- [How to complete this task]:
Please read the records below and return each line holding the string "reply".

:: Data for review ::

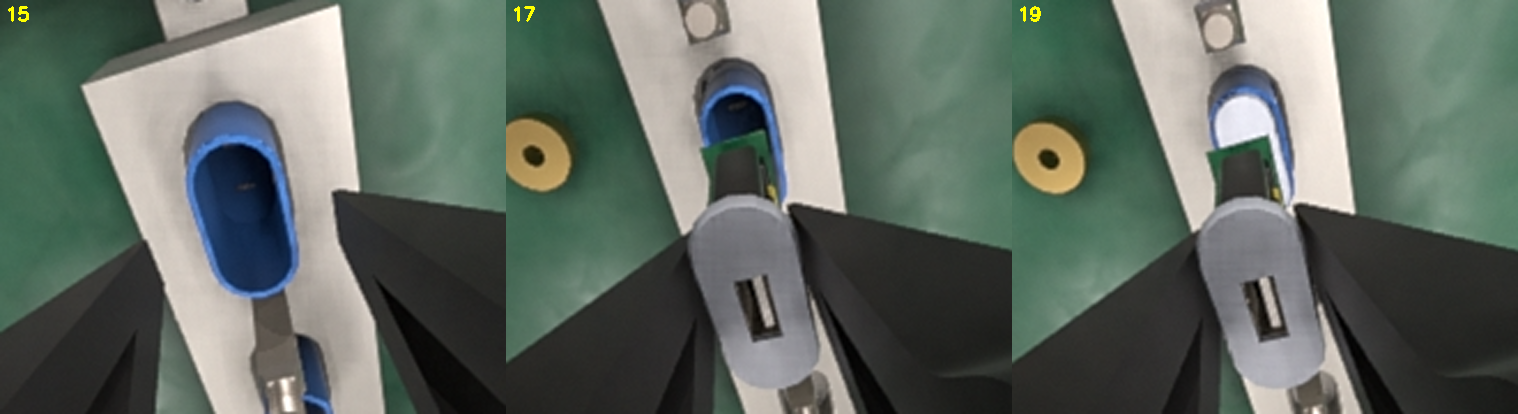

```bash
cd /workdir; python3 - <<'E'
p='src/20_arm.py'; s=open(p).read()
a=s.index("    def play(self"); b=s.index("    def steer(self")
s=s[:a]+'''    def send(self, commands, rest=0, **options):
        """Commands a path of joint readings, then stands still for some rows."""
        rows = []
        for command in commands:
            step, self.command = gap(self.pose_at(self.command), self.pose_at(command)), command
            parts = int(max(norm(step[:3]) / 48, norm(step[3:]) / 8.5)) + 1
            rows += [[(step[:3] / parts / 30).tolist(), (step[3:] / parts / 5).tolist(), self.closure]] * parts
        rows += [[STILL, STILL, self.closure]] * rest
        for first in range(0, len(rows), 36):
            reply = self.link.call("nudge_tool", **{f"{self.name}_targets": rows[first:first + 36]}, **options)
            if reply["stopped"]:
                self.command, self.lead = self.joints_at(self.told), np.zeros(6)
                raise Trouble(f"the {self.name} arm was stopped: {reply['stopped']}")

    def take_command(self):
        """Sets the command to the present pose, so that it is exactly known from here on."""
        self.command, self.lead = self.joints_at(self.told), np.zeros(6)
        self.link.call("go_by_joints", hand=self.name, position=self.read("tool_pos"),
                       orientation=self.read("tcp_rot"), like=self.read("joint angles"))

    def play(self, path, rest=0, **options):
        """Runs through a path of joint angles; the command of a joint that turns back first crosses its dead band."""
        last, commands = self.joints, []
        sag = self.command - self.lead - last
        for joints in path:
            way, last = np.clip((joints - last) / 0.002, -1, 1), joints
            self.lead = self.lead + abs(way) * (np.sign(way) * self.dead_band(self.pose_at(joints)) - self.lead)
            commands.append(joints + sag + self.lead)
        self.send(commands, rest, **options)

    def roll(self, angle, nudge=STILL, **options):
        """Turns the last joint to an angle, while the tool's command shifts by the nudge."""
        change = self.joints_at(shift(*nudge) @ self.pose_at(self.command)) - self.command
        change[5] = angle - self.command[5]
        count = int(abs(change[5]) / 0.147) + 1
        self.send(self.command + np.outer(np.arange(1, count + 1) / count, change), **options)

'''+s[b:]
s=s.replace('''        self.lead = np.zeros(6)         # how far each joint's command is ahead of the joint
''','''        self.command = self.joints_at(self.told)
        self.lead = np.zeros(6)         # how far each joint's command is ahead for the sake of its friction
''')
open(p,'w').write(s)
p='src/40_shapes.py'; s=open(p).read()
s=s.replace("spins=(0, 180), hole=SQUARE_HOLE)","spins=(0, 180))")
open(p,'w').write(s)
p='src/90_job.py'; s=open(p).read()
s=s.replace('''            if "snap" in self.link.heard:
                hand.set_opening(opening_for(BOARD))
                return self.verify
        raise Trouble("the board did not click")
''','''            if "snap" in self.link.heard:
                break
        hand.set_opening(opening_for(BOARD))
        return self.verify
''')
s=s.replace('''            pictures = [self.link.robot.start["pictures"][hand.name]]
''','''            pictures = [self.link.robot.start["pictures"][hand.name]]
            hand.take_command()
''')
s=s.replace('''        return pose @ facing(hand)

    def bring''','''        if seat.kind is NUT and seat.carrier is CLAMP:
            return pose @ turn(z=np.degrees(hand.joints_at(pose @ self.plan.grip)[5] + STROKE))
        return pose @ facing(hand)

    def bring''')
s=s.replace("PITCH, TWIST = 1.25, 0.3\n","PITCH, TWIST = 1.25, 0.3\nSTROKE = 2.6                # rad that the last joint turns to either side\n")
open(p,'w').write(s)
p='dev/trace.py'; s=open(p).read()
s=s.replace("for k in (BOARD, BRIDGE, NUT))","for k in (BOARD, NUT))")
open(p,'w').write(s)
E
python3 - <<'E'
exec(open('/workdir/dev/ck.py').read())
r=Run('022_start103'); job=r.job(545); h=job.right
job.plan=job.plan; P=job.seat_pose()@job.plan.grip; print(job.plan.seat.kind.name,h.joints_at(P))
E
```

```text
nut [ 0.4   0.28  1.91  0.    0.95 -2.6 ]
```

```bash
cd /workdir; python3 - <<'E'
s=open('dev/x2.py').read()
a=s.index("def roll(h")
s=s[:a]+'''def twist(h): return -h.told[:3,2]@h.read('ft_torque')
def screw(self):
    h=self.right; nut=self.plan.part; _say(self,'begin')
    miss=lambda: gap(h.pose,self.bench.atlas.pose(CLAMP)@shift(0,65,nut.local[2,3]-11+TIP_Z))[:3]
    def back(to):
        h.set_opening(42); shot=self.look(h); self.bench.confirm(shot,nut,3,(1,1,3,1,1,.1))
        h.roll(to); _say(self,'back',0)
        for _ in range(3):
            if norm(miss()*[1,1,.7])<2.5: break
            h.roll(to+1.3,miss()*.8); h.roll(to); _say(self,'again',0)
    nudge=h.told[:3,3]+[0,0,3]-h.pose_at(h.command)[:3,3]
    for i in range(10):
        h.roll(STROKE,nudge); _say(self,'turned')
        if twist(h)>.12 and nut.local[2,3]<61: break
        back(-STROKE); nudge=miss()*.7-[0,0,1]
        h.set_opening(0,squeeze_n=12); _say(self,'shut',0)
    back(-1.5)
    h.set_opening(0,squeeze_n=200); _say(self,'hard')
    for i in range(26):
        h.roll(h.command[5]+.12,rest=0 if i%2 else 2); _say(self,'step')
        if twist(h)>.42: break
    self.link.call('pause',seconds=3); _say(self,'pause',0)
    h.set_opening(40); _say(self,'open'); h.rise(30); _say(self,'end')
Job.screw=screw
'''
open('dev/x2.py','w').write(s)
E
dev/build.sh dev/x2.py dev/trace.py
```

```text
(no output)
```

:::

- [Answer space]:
            reply = self.link.call("nudge_tool", **{f"{self.name}_targets": rows[first:first + 36]}, **options)
            if reply["stopped"]:
                raise Trouble(f"the {self.name} arm was stopped: {reply['stopped']}")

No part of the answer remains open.